>Pavlov's House (Russian: дoм Пaвлoвa tr. Dom Pavlova) was an apartment building converted into a fortified position, which Red Army defenders held for around 60 days against the Wehrmacht offensive during the Battle of Stalingrad. The siege lasted from 27 September to 25 November 1942 and eventually the Red Army managed to relieve it from the siege... Pavlov ordered the building to be surrounded with four layers of barbed wire and landmines, and set up machine-gun posts in every available window facing the square. In the early stages of the defense, Pavlov discovered that an anti-tank rifle—a PTRS-41—he had mounted on the roof was particularly effective when used to ambush unsuspecting German tanks. Once the tanks had approached to within range of the weapon, their thin turret-roof armor was exposed to AT rifle fire from above, and they were unable to elevate their weapons enough to retaliate
>For better internal communication, Pavlov's soldiers breached the walls in the basement and upper floors, and dug a communications trench to Soviet positions outside.[6] Supplies were brought in via the trench or by boats crossing the river, defying German air raids and shelling.

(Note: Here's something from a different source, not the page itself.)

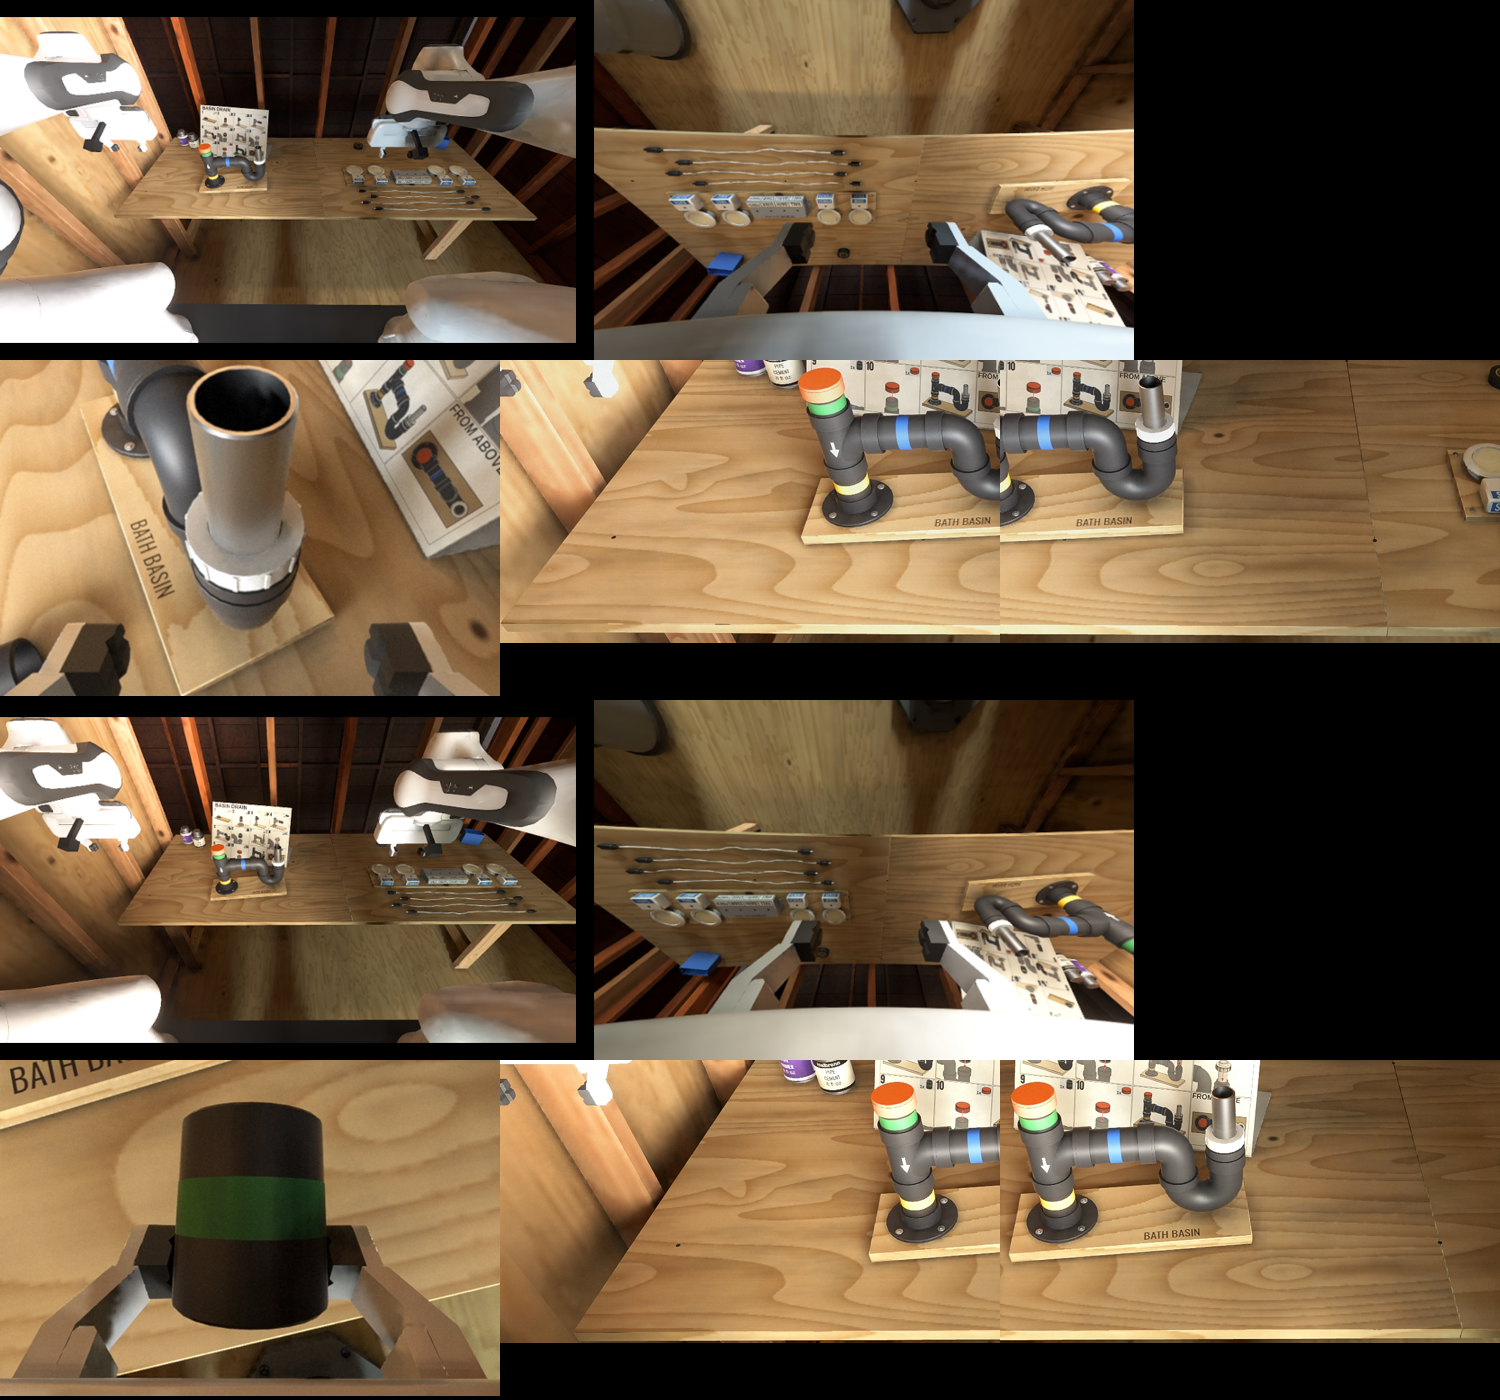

Nevertheless, food and especially water was in short supply. Lacking beds, the soldiers tried to sleep on insulation wool torn off pipes but were subjected to harassing fire every night in order to try to break their resistance.
>The Germans attacked the building several times a day. Each time German infantry or tanks tried to cross the square and to close in on the house, Pavlov's men laid down a withering barrage of machine gun and AT rifle fire from the basement, the windows and the roof.